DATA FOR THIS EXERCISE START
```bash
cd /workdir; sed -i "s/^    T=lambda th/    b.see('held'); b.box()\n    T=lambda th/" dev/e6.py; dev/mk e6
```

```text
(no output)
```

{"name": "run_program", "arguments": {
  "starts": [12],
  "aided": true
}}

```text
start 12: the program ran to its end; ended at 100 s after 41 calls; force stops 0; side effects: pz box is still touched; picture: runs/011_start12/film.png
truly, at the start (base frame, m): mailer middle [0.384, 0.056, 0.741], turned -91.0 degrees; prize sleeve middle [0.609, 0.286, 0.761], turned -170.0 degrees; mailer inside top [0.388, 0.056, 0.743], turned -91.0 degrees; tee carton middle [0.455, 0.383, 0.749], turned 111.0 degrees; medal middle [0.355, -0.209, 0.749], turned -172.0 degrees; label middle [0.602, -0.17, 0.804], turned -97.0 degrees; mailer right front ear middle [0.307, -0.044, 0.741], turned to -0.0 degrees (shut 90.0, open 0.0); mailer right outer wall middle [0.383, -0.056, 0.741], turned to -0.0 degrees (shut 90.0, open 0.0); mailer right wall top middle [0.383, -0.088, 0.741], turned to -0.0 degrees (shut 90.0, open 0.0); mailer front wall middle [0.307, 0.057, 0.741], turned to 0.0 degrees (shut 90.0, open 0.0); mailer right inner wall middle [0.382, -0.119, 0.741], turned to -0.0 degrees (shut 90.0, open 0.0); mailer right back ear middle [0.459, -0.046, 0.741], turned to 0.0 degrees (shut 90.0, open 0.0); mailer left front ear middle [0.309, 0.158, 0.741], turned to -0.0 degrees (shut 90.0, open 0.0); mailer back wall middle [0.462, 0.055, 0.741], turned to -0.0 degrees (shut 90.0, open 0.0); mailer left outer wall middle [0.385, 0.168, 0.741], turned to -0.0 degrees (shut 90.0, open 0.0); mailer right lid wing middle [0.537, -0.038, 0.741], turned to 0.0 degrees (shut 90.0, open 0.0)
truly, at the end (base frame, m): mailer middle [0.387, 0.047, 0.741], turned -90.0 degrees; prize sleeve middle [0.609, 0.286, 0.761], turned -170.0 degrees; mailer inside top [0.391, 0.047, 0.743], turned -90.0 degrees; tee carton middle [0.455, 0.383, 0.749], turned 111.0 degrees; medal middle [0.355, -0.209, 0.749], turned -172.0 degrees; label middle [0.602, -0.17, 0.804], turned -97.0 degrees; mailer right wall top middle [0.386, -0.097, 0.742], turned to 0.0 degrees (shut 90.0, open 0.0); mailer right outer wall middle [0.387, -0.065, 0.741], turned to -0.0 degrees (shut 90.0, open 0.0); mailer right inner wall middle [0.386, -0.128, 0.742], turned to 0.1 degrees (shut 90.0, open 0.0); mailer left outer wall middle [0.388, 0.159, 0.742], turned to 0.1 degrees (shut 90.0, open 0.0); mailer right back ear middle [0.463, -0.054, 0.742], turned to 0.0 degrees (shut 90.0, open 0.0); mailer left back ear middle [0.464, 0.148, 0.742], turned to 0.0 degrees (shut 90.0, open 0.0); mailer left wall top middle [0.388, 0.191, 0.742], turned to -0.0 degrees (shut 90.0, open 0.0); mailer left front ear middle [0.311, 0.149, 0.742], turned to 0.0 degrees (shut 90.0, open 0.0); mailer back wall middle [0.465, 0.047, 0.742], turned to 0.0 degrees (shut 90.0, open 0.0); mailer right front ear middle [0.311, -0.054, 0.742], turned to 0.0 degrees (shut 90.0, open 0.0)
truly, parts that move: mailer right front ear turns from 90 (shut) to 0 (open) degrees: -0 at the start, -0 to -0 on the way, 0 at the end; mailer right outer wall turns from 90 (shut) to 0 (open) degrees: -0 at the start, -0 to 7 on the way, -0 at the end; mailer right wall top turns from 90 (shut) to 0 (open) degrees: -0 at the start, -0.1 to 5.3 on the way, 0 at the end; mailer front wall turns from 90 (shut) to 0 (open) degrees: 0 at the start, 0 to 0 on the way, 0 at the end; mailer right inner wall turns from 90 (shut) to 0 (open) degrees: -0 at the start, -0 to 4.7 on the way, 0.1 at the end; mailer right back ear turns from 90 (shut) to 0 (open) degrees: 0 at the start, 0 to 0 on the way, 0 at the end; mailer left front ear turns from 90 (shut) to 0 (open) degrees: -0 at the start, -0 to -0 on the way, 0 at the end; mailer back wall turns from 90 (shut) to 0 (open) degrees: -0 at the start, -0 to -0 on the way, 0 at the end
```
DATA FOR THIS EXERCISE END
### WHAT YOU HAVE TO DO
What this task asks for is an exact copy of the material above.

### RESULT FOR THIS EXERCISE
```bash
cd /workdir; sed -i "s/^    T=lambda th/    b.see('held'); b.box()\n    T=lambda th/" dev/e6.py; dev/mk e6
```

```text
(no output)
```

{"name": "run_program", "arguments": {
  "starts": [12],
  "aided": true
}}

```text
start 12: the program ran to its end; ended at 100 s after 41 calls; force stops 0; side effects: pz box is still touched; picture: runs/011_start12/film.png
truly, at the start (base frame, m): mailer middle [0.384, 0.056, 0.741], turned -91.0 degrees; prize sleeve middle [0.609, 0.286, 0.761], turned -170.0 degrees; mailer inside top [0.388, 0.056, 0.743], turned -91.0 degrees; tee carton middle [0.455, 0.383, 0.749], turned 111.0 degrees; medal middle [0.355, -0.209, 0.749], turned -172.0 degrees; label middle [0.602, -0.17, 0.804], turned -97.0 degrees; mailer right front ear middle [0.307, -0.044, 0.741], turned to -0.0 degrees (shut 90.0, open 0.0); mailer right outer wall middle [0.383, -0.056, 0.741], turned to -0.0 degrees (shut 90.0, open 0.0); mailer right wall top middle [0.383, -0.088, 0.741], turned to -0.0 degrees (shut 90.0, open 0.0); mailer front wall middle [0.307, 0.057, 0.741], turned to 0.0 degrees (shut 90.0, open 0.0); mailer right inner wall middle [0.382, -0.119, 0.741], turned to -0.0 degrees (shut 90.0, open 0.0); mailer right back ear middle [0.459, -0.046, 0.741], turned to 0.0 degrees (shut 90.0, open 0.0); mailer left front ear middle [0.309, 0.158, 0.741], turned to -0.0 degrees (shut 90.0, open 0.0); mailer back wall middle [0.462, 0.055, 0.741], turned to -0.0 degrees (shut 90.0, open 0.0); mailer left outer wall middle [0.385, 0.168, 0.741], turned to -0.0 degrees (shut 90.0, open 0.0); mailer right lid wing middle [0.537, -0.038, 0.741], turned to 0.0 degrees (shut 90.0, open 0.0)
truly, at the end (base frame, m): mailer middle [0.387, 0.047, 0.741], turned -90.0 degrees; prize sleeve middle [0.609, 0.286, 0.761], turned -170.0 degrees; mailer inside top [0.391, 0.047, 0.743], turned -90.0 degrees; tee carton middle [0.455, 0.383, 0.749], turned 111.0 degrees; medal middle [0.355, -0.209, 0.749], turned -172.0 degrees; label middle [0.602, -0.17, 0.804], turned -97.0 degrees; mailer right wall top middle [0.386, -0.097, 0.742], turned to 0.0 degrees (shut 90.0, open 0.0); mailer right outer wall middle [0.387, -0.065, 0.741], turned to -0.0 degrees (shut 90.0, open 0.0); mailer right inner wall middle [0.386, -0.128, 0.742], turned to 0.1 degrees (shut 90.0, open 0.0); mailer left outer wall middle [0.388, 0.159, 0.742], turned to 0.1 degrees (shut 90.0, open 0.0); mailer right back ear middle [0.463, -0.054, 0.742], turned to 0.0 degrees (shut 90.0, open 0.0); mailer left back ear middle [0.464, 0.148, 0.742], turned to 0.0 degrees (shut 90.0, open 0.0); mailer left wall top middle [0.388, 0.191, 0.742], turned to -0.0 degrees (shut 90.0, open 0.0); mailer left front ear middle [0.311, 0.149, 0.742], turned to 0.0 degrees (shut 90.0, open 0.0); mailer back wall middle [0.465, 0.047, 0.742], turned to 0.0 degrees (shut 90.0, open 0.0); mailer right front ear middle [0.311, -0.054, 0.742], turned to 0.0 degrees (shut 90.0, open 0.0)
truly, parts that move: mailer right front ear turns from 90 (shut) to 0 (open) degrees: -0 at the start, -0 to -0 on the way, 0 at the end; mailer right outer wall turns from 90 (shut) to 0 (open) degrees: -0 at the start, -0 to 7 on the way, -0 at the end; mailer right wall top turns from 90 (shut) to 0 (open) degrees: -0 at the start, -0.1 to 5.3 on the way, 0 at the end; mailer front wall turns from 90 (shut) to 0 (open) degrees: 0 at the start, 0 to 0 on the way, 0 at the end; mailer right inner wall turns from 90 (shut) to 0 (open) degrees: -0 at the start, -0 to 4.7 on the way, 0.1 at the end; mailer right back ear turns from 90 (shut) to 0 (open) degrees: 0 at the start, 0 to 0 on the way, 0 at the end; mailer left front ear turns from 90 (shut) to 0 (open) degrees: -0 at the start, -0 to -0 on the way, 0 at the end; mailer back wall turns from 90 (shut) to 0 (open) degrees: -0 at the start, -0 to -0 on the way, 0 at the end
```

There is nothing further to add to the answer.